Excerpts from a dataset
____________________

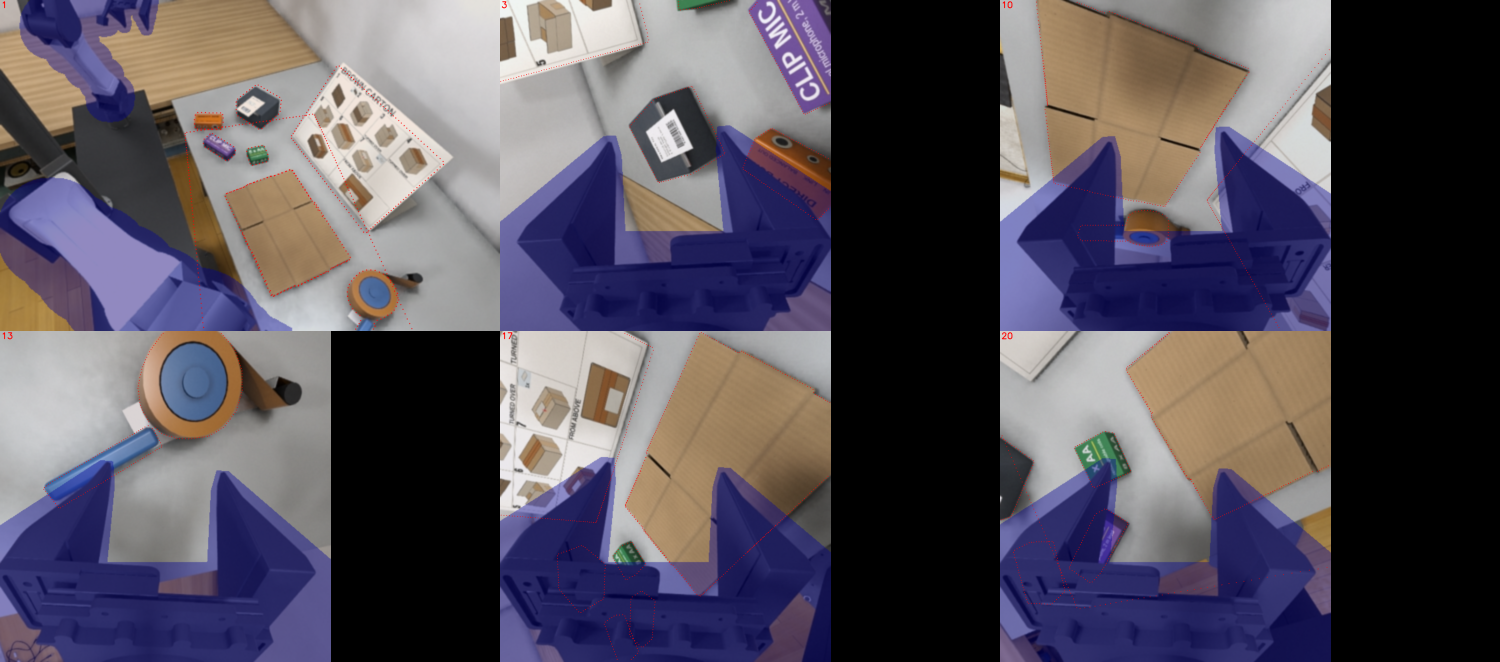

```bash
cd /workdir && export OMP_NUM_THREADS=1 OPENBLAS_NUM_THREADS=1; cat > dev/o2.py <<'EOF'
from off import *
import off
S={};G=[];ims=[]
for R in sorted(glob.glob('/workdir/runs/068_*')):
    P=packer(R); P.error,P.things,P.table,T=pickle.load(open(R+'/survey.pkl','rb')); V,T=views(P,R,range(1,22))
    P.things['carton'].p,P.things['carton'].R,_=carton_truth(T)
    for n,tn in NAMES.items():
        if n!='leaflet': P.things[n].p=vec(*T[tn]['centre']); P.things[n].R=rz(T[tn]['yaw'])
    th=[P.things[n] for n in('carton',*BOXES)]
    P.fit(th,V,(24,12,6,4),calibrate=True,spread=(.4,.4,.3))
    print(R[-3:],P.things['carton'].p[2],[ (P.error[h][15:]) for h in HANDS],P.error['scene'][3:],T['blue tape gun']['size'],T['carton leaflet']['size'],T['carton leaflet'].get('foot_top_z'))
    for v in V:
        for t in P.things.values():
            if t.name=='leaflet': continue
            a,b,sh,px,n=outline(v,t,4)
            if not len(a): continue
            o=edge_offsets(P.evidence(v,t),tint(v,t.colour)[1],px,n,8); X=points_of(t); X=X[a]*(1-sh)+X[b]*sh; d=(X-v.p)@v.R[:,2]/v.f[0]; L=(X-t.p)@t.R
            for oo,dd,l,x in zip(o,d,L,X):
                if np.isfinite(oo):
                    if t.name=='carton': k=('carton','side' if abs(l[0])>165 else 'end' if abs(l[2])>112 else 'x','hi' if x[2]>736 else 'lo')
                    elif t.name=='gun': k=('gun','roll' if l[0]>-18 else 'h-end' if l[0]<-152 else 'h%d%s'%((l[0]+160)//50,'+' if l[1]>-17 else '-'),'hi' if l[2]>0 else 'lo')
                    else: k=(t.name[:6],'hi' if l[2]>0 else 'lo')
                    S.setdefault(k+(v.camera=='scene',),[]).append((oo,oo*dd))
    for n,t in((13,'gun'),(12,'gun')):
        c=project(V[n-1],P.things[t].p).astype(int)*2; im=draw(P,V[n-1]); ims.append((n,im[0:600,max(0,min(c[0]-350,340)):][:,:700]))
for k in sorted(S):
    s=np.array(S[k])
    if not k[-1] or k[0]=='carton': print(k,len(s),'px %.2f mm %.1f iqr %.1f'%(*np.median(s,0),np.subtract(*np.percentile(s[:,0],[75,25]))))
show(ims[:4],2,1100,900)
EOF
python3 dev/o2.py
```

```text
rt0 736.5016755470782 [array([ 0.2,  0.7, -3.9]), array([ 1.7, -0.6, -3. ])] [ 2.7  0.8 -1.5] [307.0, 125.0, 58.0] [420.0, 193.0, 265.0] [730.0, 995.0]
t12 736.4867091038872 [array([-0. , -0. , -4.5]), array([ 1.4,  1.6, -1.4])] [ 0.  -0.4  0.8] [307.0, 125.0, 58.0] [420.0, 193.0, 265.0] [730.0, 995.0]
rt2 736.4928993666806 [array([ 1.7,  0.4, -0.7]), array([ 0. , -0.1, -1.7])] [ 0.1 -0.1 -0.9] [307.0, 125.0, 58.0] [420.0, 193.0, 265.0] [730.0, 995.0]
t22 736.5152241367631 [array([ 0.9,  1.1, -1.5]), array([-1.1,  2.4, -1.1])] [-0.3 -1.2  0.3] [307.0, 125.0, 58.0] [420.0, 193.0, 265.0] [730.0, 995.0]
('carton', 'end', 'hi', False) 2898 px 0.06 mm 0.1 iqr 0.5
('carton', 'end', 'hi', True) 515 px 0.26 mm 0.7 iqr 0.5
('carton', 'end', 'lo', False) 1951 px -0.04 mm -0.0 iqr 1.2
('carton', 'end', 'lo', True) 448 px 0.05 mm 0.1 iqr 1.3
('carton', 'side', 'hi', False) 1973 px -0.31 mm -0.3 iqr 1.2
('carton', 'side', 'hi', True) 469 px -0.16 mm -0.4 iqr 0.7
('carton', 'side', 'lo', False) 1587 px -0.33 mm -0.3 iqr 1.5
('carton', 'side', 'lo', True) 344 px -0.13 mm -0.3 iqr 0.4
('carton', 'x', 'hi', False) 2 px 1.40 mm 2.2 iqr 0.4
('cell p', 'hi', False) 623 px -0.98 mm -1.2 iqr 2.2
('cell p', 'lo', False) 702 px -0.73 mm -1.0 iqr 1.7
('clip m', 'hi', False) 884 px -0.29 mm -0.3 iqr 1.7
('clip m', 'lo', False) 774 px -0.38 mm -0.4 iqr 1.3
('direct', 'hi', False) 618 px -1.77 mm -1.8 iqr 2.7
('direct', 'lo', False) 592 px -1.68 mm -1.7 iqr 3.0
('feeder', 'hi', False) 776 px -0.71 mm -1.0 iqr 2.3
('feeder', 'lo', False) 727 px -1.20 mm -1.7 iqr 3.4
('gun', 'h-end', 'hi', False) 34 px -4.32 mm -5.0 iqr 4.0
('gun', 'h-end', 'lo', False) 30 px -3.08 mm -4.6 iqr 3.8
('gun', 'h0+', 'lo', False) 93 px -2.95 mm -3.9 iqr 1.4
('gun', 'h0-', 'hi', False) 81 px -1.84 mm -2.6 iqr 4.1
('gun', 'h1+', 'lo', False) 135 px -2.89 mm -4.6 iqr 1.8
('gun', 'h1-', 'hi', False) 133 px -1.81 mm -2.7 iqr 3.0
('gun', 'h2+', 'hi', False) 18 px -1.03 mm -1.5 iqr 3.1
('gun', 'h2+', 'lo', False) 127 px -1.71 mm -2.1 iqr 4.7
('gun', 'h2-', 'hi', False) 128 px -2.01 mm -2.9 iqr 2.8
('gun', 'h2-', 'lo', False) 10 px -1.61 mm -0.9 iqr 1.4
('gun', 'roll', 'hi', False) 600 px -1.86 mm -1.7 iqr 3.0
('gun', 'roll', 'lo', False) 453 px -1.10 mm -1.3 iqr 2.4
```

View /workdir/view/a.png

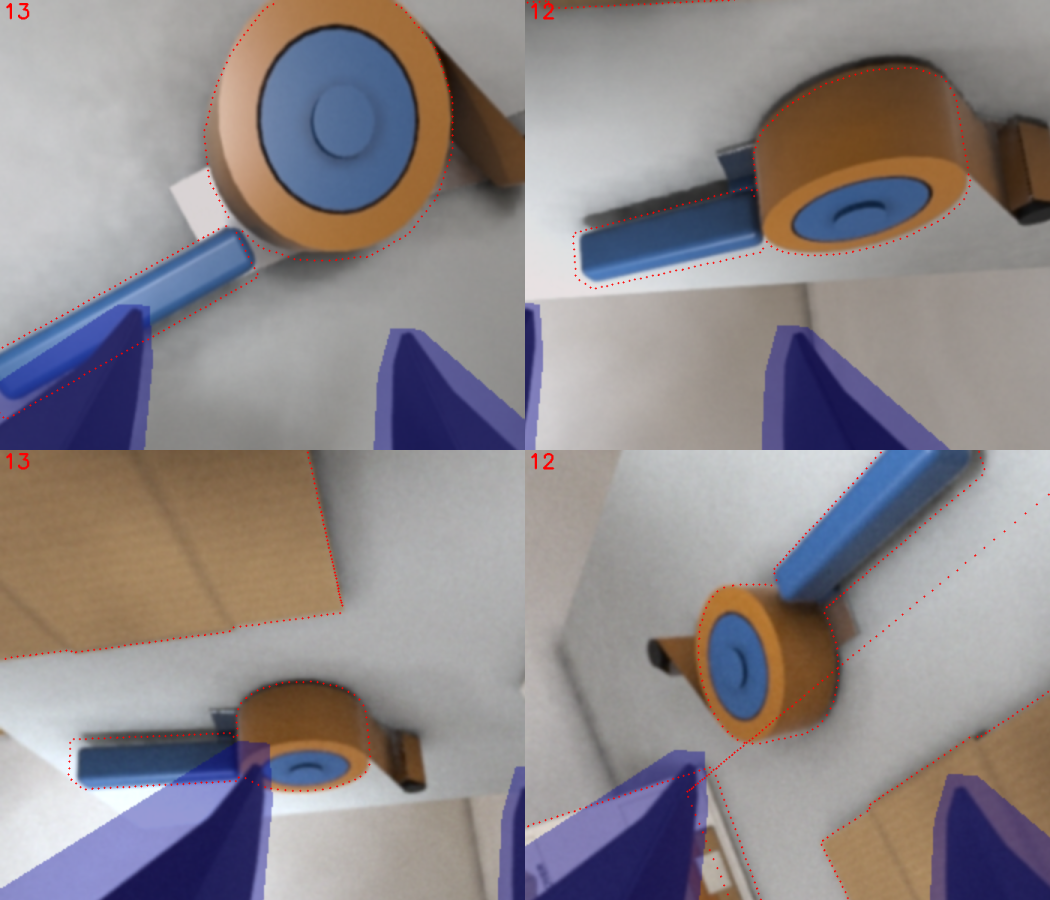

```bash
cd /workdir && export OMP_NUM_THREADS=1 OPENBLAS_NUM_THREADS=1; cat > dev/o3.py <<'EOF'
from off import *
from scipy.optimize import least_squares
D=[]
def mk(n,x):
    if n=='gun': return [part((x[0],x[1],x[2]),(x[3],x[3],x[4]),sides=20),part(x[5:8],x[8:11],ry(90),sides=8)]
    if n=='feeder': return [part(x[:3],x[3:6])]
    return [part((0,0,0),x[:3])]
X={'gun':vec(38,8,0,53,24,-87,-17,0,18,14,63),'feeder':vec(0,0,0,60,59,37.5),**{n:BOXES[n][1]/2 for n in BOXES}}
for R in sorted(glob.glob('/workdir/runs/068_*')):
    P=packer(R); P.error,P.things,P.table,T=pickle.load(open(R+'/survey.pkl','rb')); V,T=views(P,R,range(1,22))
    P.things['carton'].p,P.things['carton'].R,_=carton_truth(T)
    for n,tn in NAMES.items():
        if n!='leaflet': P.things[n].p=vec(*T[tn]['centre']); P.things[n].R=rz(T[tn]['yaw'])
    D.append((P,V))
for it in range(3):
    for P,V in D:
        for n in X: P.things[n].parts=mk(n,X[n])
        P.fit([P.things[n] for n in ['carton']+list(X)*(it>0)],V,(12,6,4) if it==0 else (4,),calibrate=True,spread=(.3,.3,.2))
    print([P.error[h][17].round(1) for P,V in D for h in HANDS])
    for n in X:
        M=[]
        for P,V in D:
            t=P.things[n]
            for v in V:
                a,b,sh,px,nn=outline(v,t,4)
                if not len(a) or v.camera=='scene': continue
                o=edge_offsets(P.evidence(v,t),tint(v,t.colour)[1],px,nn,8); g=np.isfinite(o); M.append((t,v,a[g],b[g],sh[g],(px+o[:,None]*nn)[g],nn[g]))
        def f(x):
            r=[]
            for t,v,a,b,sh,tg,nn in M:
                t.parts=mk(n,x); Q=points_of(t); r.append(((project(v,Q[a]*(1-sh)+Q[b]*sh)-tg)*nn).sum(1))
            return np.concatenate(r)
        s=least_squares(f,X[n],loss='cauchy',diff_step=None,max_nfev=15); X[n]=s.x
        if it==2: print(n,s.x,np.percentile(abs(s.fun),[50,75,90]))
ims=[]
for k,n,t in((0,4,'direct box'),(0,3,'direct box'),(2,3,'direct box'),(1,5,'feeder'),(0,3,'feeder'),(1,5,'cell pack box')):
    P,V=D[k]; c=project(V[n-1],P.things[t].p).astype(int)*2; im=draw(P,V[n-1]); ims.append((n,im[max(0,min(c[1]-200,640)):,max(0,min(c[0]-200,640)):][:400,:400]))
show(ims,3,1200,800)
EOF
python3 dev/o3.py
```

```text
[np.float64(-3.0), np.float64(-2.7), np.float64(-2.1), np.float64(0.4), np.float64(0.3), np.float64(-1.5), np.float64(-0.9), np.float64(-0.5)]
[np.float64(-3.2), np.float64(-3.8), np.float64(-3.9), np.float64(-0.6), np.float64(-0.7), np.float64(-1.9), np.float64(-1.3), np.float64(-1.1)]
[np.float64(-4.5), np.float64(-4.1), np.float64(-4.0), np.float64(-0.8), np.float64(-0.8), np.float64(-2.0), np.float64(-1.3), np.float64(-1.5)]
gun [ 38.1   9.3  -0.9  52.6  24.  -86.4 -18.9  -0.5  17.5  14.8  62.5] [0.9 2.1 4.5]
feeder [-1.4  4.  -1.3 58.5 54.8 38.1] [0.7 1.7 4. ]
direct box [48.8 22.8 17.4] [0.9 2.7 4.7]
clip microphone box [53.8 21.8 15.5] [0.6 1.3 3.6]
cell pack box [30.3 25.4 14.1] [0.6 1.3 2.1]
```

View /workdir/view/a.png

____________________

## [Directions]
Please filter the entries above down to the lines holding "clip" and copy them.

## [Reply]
('clip m', 'hi', False) 884 px -0.29 mm -0.3 iqr 1.7
('clip m', 'lo', False) 774 px -0.38 mm -0.4 iqr 1.3
clip microphone box [53.8 21.8 15.5] [0.6 1.3 3.6]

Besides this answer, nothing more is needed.